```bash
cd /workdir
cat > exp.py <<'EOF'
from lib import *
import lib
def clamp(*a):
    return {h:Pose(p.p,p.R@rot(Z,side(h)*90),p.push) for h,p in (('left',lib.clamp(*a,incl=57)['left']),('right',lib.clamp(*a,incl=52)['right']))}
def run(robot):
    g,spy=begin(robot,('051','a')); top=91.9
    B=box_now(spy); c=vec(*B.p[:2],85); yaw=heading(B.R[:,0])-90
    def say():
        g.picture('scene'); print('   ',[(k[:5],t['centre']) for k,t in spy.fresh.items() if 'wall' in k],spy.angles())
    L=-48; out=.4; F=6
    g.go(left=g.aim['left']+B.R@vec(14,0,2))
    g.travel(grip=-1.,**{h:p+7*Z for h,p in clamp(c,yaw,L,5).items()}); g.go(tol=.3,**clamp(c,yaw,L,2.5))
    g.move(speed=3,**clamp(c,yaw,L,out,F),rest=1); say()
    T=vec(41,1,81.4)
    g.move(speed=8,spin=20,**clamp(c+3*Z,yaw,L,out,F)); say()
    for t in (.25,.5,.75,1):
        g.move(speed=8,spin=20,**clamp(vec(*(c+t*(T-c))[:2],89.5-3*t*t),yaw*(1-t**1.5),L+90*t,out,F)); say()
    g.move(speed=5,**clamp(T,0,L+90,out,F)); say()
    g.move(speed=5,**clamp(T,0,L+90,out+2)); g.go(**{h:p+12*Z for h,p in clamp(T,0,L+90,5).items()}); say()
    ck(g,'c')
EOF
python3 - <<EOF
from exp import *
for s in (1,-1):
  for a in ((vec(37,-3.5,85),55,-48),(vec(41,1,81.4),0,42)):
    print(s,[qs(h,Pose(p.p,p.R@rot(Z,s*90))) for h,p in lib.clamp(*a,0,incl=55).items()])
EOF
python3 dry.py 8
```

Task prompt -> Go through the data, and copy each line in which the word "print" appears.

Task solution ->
        g.picture('scene'); print('   ',[(k[:5],t['centre']) for k,t in spy.fresh.items() if 'wall' in k],spy.angles())
    print(s,[qs(h,Pose(p.p,p.R@rot(Z,s*90))) for h,p in lib.clamp(*a,0,incl=55).items()])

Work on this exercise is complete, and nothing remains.